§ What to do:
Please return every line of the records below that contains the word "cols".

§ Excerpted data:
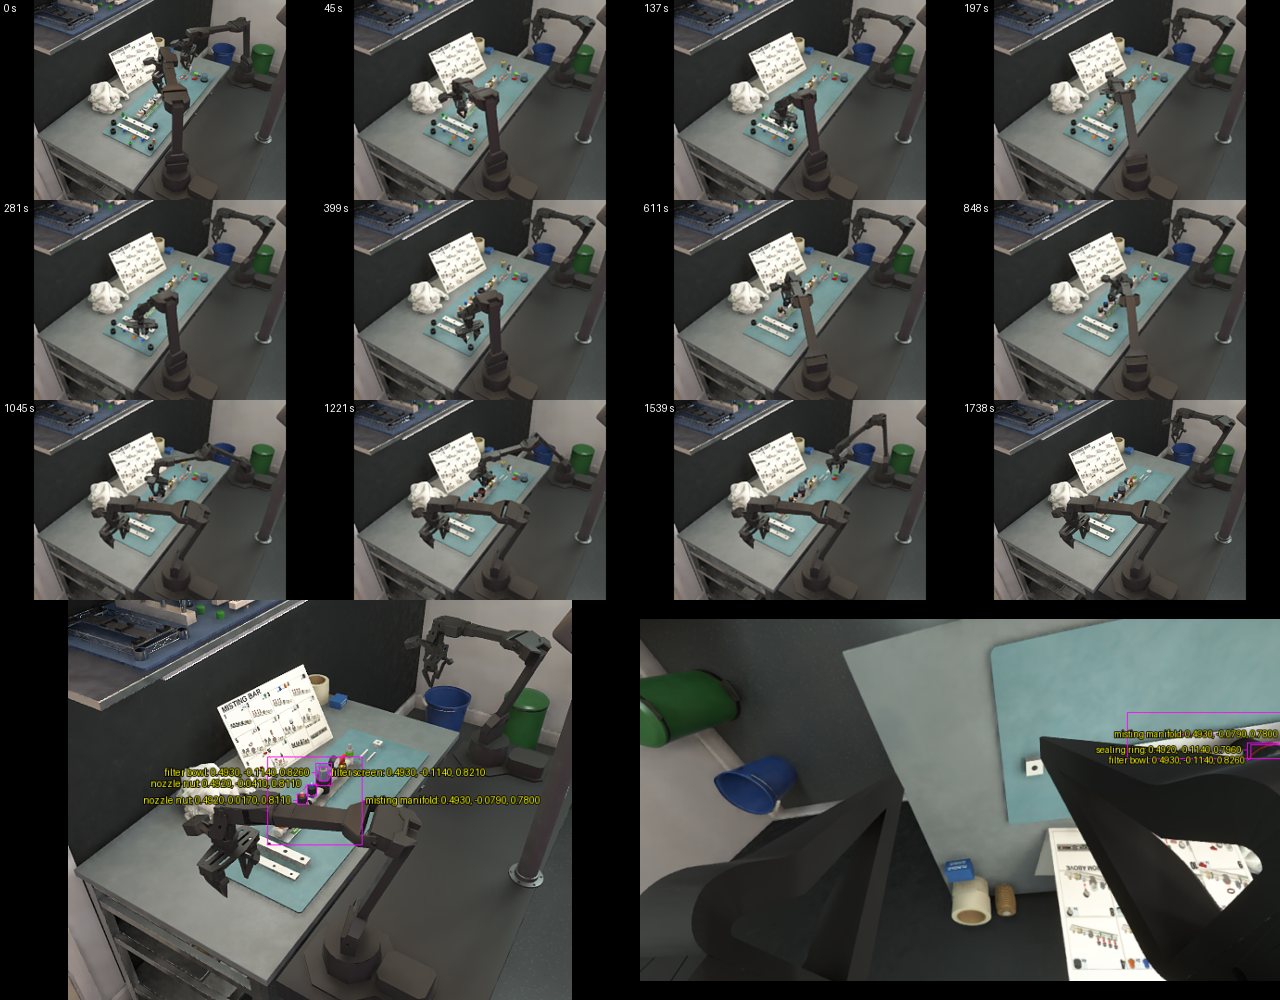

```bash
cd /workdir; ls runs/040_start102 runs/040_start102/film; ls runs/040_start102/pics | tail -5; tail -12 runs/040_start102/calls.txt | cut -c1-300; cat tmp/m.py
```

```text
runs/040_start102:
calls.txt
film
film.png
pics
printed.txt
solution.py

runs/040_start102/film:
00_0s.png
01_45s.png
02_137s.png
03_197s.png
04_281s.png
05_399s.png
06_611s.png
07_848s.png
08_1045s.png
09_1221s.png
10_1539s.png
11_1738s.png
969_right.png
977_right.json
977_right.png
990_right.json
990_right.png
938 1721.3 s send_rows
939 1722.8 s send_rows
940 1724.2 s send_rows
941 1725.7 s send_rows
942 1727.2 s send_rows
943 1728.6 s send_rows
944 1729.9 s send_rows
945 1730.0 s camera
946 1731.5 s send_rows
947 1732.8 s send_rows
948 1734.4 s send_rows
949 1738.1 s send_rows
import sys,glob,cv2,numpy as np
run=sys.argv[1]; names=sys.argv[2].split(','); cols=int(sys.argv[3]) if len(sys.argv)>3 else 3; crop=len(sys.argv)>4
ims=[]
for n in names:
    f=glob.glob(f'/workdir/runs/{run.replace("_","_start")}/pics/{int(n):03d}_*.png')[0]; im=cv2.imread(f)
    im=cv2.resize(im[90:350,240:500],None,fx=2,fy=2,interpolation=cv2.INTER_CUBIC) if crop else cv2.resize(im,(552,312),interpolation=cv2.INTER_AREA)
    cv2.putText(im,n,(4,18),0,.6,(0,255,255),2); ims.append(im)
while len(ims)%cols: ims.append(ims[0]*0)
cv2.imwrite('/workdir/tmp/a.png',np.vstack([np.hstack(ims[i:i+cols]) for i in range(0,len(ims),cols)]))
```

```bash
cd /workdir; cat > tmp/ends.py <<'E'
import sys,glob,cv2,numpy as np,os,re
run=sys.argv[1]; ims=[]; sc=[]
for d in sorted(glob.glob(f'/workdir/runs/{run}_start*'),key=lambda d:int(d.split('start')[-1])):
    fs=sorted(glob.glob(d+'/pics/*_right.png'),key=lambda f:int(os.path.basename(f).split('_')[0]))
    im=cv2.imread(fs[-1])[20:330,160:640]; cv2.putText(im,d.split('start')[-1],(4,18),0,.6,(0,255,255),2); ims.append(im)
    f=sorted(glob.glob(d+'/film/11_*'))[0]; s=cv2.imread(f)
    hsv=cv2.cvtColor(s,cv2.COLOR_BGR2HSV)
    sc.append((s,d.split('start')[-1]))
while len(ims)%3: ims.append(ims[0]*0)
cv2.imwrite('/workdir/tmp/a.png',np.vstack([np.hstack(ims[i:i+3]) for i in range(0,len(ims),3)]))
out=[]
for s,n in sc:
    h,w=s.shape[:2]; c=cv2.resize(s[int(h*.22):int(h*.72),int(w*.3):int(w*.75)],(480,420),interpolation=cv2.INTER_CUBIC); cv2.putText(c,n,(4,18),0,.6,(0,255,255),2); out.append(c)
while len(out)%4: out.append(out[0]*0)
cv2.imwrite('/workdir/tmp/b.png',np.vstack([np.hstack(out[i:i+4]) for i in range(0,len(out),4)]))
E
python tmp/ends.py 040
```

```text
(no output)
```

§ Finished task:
run=sys.argv[1]; names=sys.argv[2].split(','); cols=int(sys.argv[3]) if len(sys.argv)>3 else 3; crop=len(sys.argv)>4
while len(ims)%cols: ims.append(ims[0]*0)
cv2.imwrite('/workdir/tmp/a.png',np.vstack([np.hstack(ims[i:i+cols]) for i in range(0,len(ims),cols)]))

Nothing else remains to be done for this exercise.